FORET DU NOUVEAU
MONDE EN CHARTREUSE
Au-dessus de l’église de St-Thibaud-de-Couz, l’ascension en forêt offre
des échappées saisissantes sur l’étagement des falaises qui se dressent
au-dessus du sentier. Un torrent caracole maintenant sous un vieux pont
de pierre. Soudain, le chemin pénètre dans l’ombre d‘un sous-bois
illuminé par le vert des lichens. Le décor est fantastique: les arbres,
couverts de mousse, pareils à des vieillards ou des mendiants
échevelés, se penchent sur mon passage. Les pierres encapuchonnées de
mousselines vertes dessinent un immense jardin, hors du temps. Frôlant
les guenilles de sorcières hirsutes, je hâte le pas, presque inquiet.
Plus loin, le chemin côtoie une falaise, revient dans le vallon et
longe un muret de roches blanches ornées de mousse. Enfin, il se
transforme en une allée domaniale au bout de laquelle apparaît alors
l’alcove bleue du ciel: c’est la carrière du Planet. Le soleil illumine
une ancienne grange et, d’un coup de baguette magique, me rend à la
réalité: la tunique rouge d’un chasseur disparaît, à l’autre bout du
pré, dans l’ombre des bois. Je l’interpelle pourtant. Le jeune homme à
la forte carrure se retourne. Avisant son fusil, je demande en
plaisantant:
- Je ne risque rien avec les chasseurs, aujourd‘hui?
Il me considère en souriant, incrédule:
- Mais non.
Je lui désigne un chemin qui continue de monter dans la forêt:
- Le Corbeley, c’est par là?
- Oui.

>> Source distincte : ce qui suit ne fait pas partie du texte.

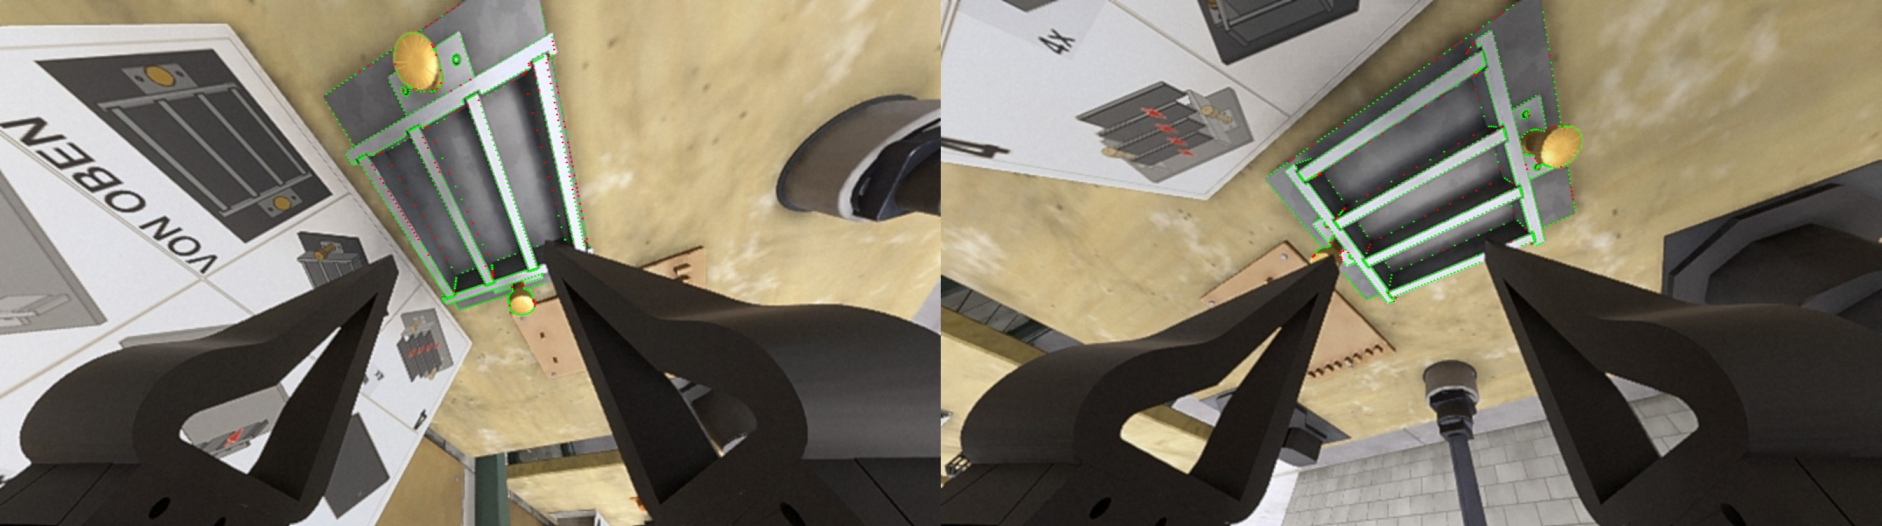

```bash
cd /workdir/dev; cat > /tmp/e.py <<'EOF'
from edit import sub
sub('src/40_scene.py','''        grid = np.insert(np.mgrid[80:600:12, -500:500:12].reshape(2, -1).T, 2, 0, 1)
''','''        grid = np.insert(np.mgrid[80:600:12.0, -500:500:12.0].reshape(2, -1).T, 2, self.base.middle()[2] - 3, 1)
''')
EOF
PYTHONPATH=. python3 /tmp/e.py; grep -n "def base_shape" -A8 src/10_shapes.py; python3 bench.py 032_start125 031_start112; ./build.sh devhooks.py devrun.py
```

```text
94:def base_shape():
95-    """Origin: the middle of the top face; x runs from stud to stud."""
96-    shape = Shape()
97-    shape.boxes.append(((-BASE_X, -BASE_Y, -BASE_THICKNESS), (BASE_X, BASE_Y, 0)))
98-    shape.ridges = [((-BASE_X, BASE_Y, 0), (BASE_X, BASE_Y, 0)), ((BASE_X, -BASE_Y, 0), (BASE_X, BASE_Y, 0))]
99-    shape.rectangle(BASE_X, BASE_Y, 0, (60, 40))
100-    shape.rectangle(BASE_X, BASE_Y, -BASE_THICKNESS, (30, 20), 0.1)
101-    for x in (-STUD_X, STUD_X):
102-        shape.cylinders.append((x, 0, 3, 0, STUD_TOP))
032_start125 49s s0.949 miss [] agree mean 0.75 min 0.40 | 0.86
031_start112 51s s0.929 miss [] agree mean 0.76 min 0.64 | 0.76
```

Vous continuez tout droit. Le chemin se transforme en sentier.
Plus loin, vous grimpez sur la droite, vous verrez.
Il est monté sur le rocher quand il était gamin. Depuis, il n’y est pas
retourné. Il lui reste un vague souvenir de la petite escalade finale.
Ca m’a fait du bien d’entendre une voix. Depuis tout à l’heure, la
solitude était devenue pesante. Après la forêt humide et escarpée, la
clairière froide et déserte. Et le silence.
Au sommet du Rocher, une deuxième voix. Une randonneuse, assisse en
plein soleil converse sur son portable, son mari peut-être. Nous
échangeons quelques mots. Elle habite à Cognin et connaît très bien,
cela va de soi, la Chartreuse. Elle doit avoir une cinquantaine
d’années. Ses commentaires sur le massif, son visage buriné et sa tenue
vestimentaire (pantalon maculé de boue, chaussures en cuir) trahissent
la baroudeuse. Tout en grignotant une friandise, elle contemple les
cimes enneigées de Belledonne. Elle prend son temps, respire son
bonheur. Je la laisse à sa douce contemplation.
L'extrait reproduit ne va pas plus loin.